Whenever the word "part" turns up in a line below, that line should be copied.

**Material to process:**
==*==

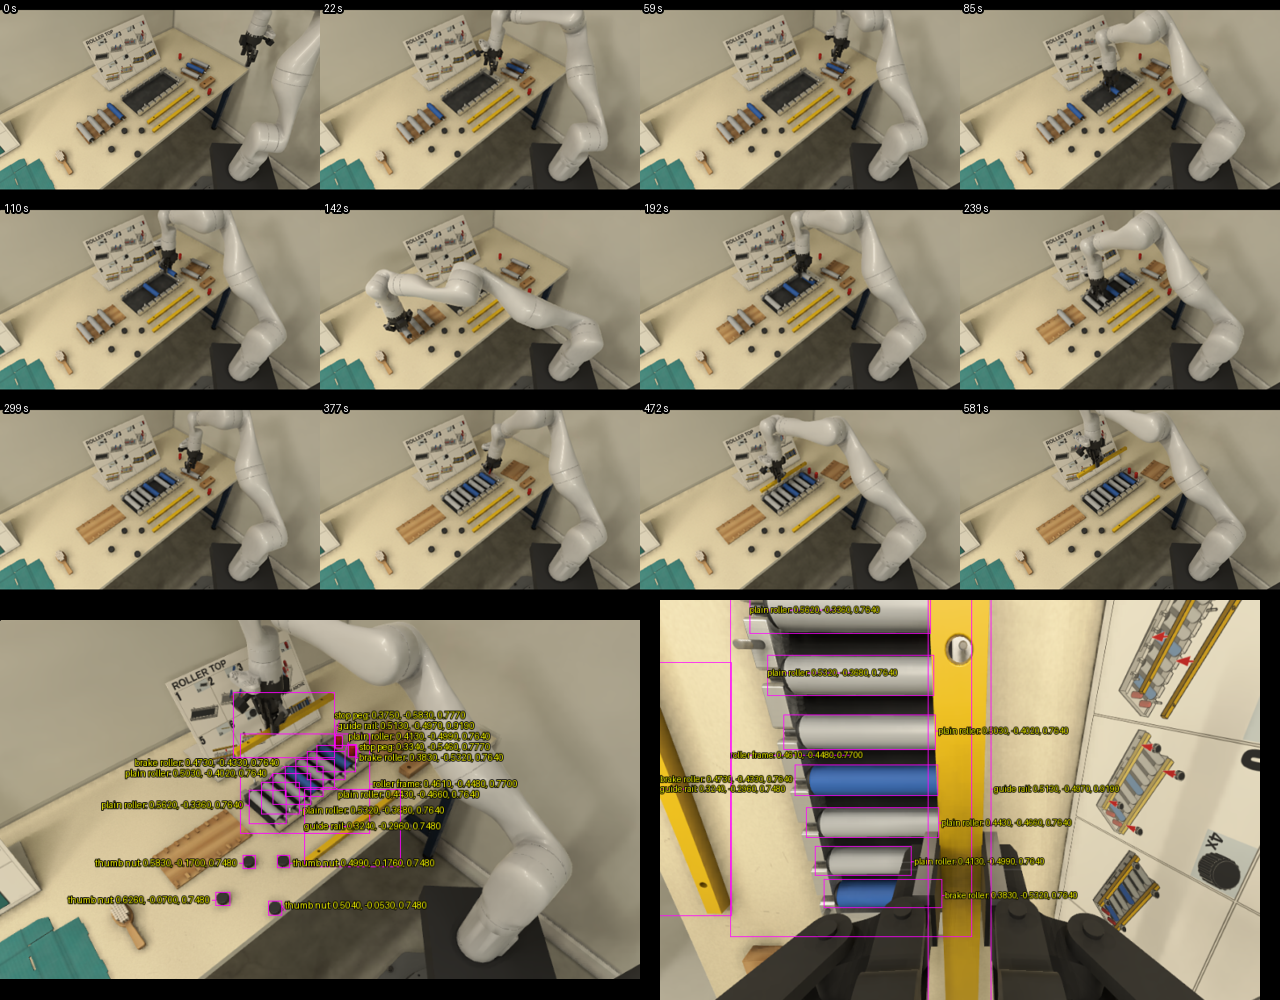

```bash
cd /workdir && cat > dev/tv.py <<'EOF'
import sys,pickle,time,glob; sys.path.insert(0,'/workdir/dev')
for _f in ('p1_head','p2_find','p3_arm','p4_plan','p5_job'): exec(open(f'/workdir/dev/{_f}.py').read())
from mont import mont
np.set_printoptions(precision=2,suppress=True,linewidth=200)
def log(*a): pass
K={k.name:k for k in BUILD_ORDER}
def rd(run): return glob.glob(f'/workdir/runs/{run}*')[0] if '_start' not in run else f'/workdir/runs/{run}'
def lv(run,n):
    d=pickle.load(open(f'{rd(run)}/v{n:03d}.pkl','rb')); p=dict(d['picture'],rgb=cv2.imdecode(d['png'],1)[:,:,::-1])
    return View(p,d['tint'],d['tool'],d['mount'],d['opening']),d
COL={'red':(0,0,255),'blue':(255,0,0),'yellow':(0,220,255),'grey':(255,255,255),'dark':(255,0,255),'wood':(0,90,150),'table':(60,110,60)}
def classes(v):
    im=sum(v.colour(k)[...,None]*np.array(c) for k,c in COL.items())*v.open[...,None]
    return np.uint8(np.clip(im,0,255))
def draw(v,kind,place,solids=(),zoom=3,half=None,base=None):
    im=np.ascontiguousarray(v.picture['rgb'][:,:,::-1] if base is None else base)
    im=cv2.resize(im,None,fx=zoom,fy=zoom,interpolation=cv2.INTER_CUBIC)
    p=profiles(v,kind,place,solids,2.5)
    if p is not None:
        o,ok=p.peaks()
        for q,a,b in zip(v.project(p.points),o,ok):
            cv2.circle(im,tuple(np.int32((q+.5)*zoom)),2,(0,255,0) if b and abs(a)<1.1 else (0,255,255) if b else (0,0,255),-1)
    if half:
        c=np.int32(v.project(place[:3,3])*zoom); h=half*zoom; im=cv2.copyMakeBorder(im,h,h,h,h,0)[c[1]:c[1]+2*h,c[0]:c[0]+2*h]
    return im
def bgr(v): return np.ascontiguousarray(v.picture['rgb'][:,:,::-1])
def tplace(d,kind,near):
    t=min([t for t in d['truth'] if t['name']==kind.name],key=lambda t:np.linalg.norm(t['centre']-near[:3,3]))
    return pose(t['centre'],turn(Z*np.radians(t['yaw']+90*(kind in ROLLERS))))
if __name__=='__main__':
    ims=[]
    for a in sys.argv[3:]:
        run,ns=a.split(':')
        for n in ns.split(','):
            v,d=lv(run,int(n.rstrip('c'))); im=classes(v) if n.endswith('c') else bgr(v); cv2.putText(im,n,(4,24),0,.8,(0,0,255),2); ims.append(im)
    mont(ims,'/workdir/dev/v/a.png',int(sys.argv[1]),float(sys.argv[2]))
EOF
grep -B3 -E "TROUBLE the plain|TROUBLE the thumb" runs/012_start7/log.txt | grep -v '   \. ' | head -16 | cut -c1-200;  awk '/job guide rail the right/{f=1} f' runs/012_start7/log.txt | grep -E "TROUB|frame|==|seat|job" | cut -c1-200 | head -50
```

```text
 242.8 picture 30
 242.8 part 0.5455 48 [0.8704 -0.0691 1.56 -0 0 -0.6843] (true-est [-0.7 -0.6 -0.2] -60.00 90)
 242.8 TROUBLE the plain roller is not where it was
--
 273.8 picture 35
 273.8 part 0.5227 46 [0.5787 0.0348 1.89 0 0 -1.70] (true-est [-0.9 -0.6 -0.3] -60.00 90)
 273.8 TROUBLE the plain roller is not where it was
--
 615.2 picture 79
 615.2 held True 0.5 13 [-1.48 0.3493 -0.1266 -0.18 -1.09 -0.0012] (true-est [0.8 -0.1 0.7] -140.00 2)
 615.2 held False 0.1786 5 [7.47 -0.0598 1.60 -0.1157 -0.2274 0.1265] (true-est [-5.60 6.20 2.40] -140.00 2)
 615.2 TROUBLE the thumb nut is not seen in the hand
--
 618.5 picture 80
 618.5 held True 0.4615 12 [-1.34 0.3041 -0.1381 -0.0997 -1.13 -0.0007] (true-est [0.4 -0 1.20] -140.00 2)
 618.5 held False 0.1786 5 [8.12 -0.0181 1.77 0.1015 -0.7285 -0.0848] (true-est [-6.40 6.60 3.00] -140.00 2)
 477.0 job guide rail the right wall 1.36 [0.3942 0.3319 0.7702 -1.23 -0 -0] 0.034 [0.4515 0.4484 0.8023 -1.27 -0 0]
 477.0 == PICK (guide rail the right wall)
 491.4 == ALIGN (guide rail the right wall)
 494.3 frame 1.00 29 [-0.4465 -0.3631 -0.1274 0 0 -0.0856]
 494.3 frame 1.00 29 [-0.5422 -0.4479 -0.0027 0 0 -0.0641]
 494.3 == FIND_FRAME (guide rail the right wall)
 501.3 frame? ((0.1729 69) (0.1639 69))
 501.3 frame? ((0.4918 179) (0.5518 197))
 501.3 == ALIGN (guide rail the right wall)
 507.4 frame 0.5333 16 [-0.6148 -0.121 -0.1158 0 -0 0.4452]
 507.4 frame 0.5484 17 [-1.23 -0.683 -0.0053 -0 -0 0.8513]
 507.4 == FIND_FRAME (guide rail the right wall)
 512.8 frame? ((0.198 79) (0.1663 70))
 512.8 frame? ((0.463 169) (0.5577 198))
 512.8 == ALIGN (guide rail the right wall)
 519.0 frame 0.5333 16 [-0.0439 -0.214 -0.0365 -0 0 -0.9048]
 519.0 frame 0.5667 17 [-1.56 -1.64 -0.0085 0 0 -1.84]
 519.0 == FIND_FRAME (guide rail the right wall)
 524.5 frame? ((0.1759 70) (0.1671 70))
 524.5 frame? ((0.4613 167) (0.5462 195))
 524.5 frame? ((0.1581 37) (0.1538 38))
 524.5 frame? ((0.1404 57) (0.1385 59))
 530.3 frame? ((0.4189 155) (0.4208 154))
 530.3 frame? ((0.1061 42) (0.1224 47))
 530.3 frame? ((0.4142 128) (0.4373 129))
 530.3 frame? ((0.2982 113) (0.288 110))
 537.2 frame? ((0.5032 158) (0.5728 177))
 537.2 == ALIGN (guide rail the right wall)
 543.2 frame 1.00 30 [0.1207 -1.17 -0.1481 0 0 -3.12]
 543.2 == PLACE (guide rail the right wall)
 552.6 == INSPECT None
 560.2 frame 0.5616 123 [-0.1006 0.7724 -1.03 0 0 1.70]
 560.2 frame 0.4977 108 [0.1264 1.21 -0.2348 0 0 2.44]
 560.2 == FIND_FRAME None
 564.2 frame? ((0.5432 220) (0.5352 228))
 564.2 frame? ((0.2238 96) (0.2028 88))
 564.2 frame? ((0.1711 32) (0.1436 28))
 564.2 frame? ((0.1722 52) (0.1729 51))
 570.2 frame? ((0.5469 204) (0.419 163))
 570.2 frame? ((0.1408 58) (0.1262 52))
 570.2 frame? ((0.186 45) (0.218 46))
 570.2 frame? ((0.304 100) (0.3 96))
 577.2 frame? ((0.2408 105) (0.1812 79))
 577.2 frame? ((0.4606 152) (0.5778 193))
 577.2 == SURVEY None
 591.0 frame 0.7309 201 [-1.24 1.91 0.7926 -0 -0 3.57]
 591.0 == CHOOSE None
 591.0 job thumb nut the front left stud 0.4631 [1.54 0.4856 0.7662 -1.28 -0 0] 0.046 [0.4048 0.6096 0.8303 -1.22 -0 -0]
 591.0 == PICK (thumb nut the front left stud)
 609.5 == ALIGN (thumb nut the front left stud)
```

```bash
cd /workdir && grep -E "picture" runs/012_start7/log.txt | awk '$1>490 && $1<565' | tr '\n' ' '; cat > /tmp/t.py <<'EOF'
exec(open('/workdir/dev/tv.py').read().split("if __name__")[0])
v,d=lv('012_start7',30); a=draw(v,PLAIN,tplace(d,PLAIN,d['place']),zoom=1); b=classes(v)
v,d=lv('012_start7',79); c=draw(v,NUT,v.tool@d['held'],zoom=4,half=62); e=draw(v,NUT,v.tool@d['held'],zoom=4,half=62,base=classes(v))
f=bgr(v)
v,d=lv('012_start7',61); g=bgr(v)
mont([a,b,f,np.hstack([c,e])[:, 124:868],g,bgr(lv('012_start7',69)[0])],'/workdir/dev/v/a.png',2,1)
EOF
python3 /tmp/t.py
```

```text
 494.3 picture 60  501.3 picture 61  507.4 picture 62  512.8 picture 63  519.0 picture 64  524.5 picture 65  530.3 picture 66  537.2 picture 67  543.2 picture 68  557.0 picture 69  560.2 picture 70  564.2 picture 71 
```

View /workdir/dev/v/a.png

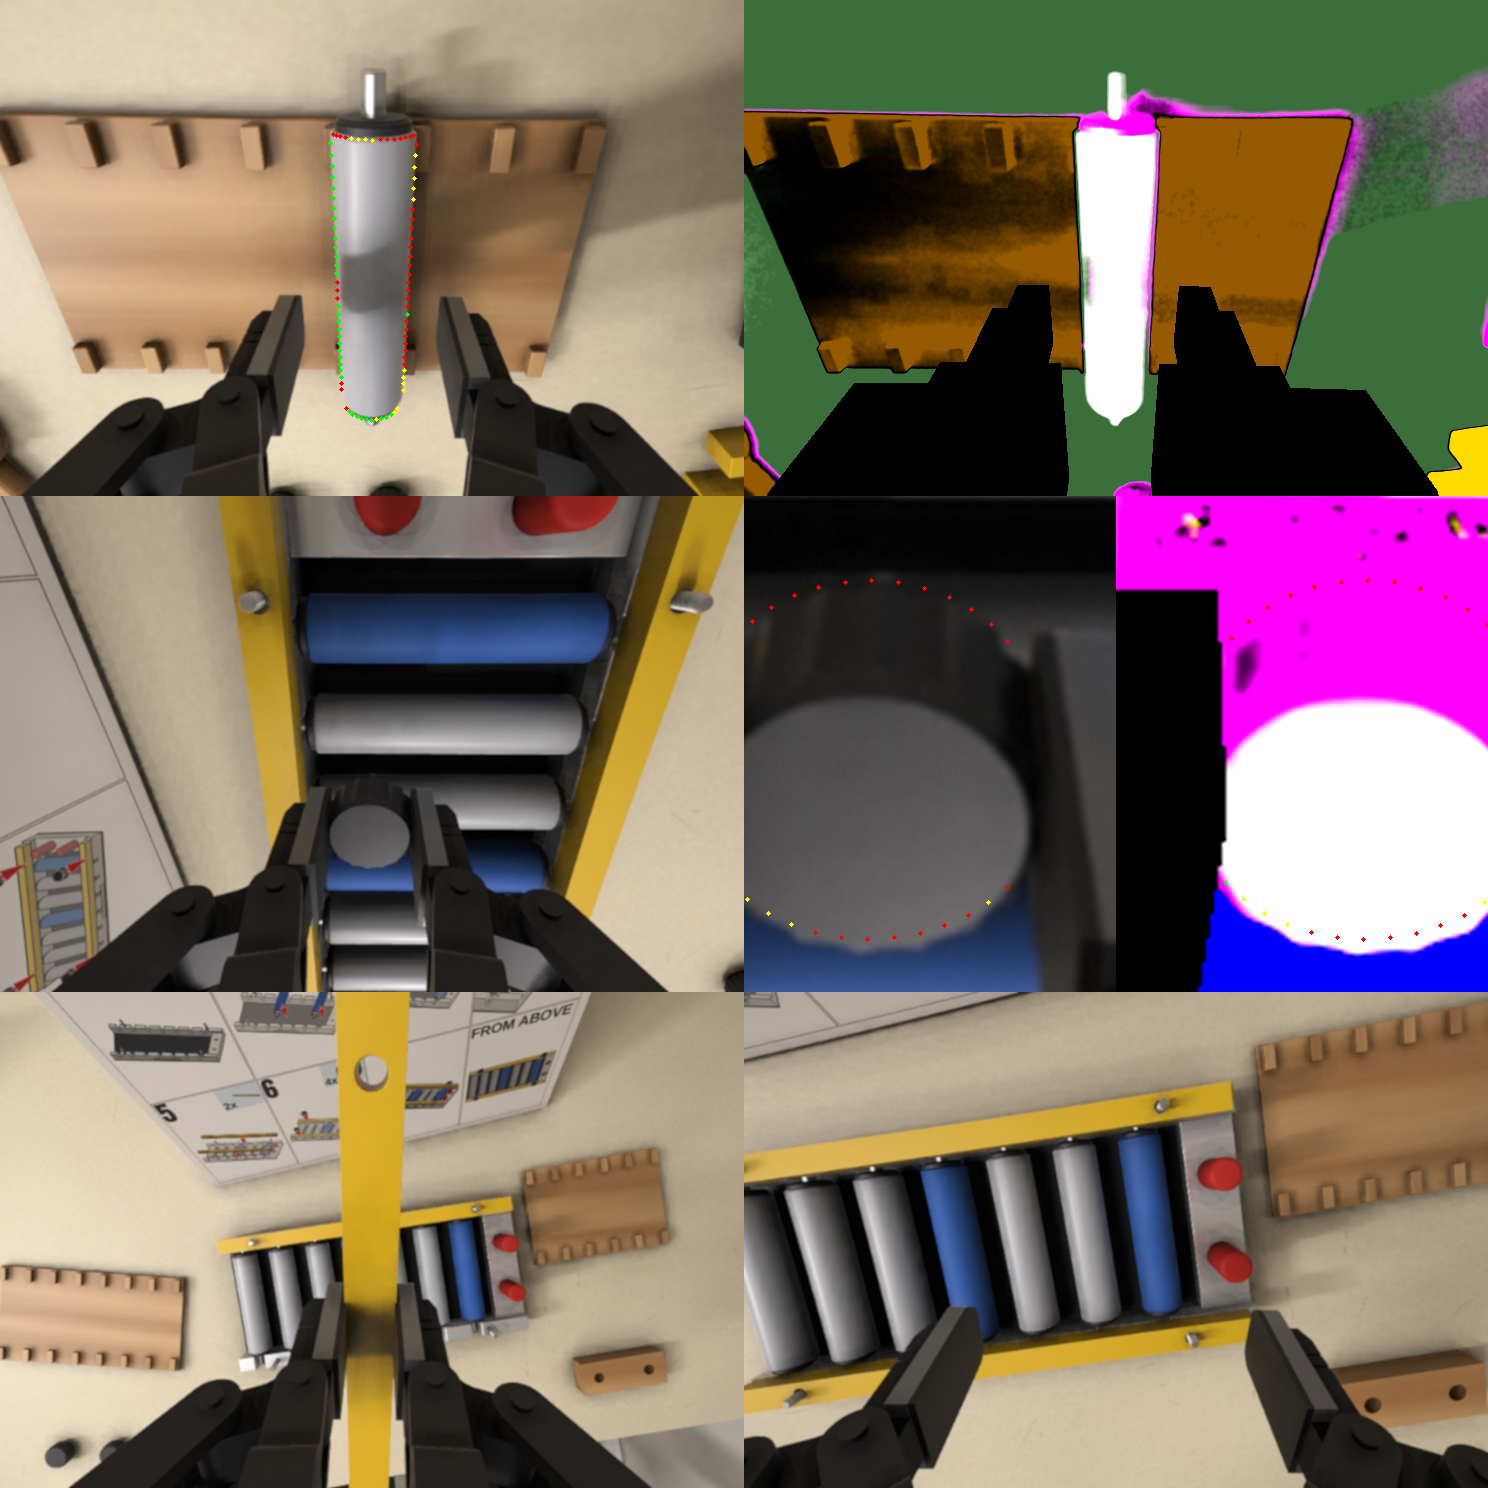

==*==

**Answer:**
 242.8 part 0.5455 48 [0.8704 -0.0691 1.56 -0 0 -0.6843] (true-est [-0.7 -0.6 -0.2] -60.00 90)
 273.8 part 0.5227 46 [0.5787 0.0348 1.89 0 0 -1.70] (true-est [-0.9 -0.6 -0.3] -60.00 90)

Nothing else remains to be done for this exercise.